Armed with a growing number of examples, theorists refined their views of stellar evolution in general and of how, for some stars, an inevitable violent death occurs. The basic theme: a star performs a continual balancing act between its own immense gravity, which tries to pull all of its matter in toward the center, and the intense thermonuclear energy radiating from its core, which pushes the matter outward, keeping the star in the form of a distended ball of hot gases. For most of a star's lifetime, these forces are in equilibrium.

When the nuclear fuel is exhausted and the fusion reactions stop, however, gravity takes over. Without the outward pressure needed to keep it "inflated," the core of the star begins to collapse like a deflating balloon, its matter crushing down toward the center. For a star about the size of the sun, the collapse stops after several intermediate steps when the stellar material is compressed so much that its atoms virtually touch, forming what physicists call degenerate matter; what prevents further collapse is the tendency of the atoms' negatively charged electrons to repel one another. The star has become a white dwarf. Says David Branch, an astrophysicist at the University of Oklahoma: "It's the size of the earth but has the mass of the sun."

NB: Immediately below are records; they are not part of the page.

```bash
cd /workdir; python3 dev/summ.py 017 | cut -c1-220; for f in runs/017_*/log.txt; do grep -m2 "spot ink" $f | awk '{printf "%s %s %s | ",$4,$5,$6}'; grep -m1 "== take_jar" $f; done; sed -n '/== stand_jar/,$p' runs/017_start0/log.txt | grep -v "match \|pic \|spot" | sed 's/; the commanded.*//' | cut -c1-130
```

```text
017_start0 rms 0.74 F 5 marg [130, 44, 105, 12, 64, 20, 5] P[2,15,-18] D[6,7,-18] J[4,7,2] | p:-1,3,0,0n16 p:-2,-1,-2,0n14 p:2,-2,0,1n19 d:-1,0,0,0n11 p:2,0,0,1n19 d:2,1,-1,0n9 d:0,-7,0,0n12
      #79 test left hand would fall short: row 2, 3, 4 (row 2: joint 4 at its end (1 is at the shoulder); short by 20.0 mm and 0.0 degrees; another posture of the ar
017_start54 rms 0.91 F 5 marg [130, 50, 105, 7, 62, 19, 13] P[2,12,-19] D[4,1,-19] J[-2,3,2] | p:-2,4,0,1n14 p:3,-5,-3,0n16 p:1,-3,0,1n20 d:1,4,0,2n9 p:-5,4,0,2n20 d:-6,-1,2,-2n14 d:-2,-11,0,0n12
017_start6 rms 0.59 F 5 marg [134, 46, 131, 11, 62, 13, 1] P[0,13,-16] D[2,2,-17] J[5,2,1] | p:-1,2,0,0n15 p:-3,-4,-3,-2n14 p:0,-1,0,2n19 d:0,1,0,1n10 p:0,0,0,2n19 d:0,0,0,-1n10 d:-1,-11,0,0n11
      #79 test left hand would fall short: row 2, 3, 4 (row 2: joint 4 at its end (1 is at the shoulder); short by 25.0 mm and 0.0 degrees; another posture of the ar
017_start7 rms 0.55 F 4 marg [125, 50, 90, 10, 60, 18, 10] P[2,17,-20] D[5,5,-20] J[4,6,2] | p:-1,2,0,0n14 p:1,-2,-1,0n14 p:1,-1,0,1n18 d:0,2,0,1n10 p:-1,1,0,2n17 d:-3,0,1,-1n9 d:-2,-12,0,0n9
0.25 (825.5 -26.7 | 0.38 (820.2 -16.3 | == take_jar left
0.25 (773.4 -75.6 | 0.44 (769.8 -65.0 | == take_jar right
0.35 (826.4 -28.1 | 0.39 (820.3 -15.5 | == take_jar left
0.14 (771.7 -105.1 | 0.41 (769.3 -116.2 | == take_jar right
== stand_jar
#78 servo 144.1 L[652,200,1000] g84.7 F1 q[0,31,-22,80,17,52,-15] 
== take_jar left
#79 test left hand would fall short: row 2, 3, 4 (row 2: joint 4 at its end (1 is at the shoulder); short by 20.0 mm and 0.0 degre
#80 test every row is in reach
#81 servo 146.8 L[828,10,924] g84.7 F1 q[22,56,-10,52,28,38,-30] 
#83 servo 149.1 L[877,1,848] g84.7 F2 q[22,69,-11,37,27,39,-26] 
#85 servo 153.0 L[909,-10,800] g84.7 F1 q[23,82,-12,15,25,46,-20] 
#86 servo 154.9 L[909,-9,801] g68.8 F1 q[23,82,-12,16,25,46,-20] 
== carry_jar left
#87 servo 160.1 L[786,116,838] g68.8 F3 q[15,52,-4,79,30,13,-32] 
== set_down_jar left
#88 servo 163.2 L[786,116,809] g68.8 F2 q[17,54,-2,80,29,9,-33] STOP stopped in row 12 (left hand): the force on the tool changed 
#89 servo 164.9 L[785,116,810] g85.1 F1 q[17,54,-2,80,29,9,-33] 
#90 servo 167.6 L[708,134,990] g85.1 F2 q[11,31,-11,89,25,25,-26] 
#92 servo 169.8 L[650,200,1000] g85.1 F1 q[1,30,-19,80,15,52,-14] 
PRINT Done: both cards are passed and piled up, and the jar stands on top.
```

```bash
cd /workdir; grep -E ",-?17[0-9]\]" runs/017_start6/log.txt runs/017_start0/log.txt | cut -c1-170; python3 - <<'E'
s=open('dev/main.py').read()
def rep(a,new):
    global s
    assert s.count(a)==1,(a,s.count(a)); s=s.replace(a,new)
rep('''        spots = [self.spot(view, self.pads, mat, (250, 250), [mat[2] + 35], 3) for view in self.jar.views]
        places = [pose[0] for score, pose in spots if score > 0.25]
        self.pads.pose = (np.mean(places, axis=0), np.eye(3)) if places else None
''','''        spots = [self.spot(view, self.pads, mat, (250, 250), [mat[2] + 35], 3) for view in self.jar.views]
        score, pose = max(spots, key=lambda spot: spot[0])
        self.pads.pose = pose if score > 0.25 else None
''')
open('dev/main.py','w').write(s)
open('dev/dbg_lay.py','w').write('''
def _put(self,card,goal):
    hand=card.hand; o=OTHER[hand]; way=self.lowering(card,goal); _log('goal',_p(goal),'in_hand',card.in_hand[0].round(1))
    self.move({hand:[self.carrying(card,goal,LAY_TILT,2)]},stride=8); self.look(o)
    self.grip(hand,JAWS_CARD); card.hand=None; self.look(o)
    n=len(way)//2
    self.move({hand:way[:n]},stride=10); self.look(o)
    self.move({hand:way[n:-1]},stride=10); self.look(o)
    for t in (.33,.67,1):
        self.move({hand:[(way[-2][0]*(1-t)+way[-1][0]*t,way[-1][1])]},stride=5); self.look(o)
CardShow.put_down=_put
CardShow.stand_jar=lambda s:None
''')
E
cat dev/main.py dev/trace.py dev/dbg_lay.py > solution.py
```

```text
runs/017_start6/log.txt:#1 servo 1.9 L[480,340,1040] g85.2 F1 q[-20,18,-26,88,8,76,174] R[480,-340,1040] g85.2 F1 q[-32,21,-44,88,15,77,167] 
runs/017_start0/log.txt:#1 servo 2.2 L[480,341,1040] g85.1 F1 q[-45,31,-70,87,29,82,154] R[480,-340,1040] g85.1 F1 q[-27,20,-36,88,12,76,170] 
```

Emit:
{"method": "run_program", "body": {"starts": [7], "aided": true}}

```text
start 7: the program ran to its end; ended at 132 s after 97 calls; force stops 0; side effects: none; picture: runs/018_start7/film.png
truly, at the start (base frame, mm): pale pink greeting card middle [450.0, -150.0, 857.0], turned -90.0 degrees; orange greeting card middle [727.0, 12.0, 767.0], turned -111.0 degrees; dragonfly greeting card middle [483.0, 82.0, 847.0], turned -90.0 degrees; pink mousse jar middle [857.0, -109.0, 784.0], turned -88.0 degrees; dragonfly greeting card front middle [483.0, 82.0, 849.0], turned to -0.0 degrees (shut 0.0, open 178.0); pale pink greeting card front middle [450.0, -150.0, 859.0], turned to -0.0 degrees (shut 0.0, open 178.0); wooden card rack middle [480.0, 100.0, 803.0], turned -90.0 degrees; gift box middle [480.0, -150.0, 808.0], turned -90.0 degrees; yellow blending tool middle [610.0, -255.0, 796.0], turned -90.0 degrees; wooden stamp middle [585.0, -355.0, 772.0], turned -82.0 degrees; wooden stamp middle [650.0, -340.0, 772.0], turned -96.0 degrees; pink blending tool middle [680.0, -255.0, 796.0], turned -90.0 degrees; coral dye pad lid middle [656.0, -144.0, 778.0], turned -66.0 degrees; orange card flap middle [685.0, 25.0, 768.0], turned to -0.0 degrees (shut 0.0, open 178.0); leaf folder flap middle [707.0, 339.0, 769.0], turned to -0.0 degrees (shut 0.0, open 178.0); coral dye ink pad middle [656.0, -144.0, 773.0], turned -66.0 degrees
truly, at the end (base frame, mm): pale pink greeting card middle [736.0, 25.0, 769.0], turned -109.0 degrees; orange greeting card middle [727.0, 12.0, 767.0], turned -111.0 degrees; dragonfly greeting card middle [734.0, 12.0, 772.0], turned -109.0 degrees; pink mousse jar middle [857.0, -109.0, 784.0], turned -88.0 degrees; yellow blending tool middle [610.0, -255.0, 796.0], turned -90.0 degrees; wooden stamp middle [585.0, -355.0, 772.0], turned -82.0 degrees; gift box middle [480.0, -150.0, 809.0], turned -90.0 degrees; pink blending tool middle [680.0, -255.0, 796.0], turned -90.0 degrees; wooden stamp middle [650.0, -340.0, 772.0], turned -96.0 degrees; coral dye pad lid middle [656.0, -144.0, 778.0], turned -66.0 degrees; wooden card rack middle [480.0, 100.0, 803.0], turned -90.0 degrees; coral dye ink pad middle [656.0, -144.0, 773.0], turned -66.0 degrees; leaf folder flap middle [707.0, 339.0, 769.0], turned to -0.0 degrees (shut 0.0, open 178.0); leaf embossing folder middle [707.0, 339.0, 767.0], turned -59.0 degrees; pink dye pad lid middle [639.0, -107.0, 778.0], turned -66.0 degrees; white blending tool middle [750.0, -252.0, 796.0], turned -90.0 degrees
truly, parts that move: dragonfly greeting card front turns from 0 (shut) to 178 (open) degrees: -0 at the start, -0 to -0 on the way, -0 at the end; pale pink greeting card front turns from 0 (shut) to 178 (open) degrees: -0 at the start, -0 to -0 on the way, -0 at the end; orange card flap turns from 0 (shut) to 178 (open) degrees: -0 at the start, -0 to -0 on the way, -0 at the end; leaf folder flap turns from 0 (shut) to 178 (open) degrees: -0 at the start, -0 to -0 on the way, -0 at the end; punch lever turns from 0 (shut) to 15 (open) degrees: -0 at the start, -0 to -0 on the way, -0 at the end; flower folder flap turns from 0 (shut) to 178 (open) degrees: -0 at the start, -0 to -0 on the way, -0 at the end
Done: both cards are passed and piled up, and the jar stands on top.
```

Degenerate matter is so resistant to further compression that nothing much can happen to a white dwarf unless, as is common in the Milky Way, it is part of a binary star system. If it is, the white dwarf's powerful gravity can draw gaseous matter away from its companion. In some cases, as the dwarf becomes bloated with its companion's substance, gravitational pressure triggers a fusion reaction in the captured gases, which are blown off in the explosion, resulting in a garden-variety (nonsuper) nova. According to Astrophysicist Branch, about 50 novas are observed flaring up each year in the Milky Way.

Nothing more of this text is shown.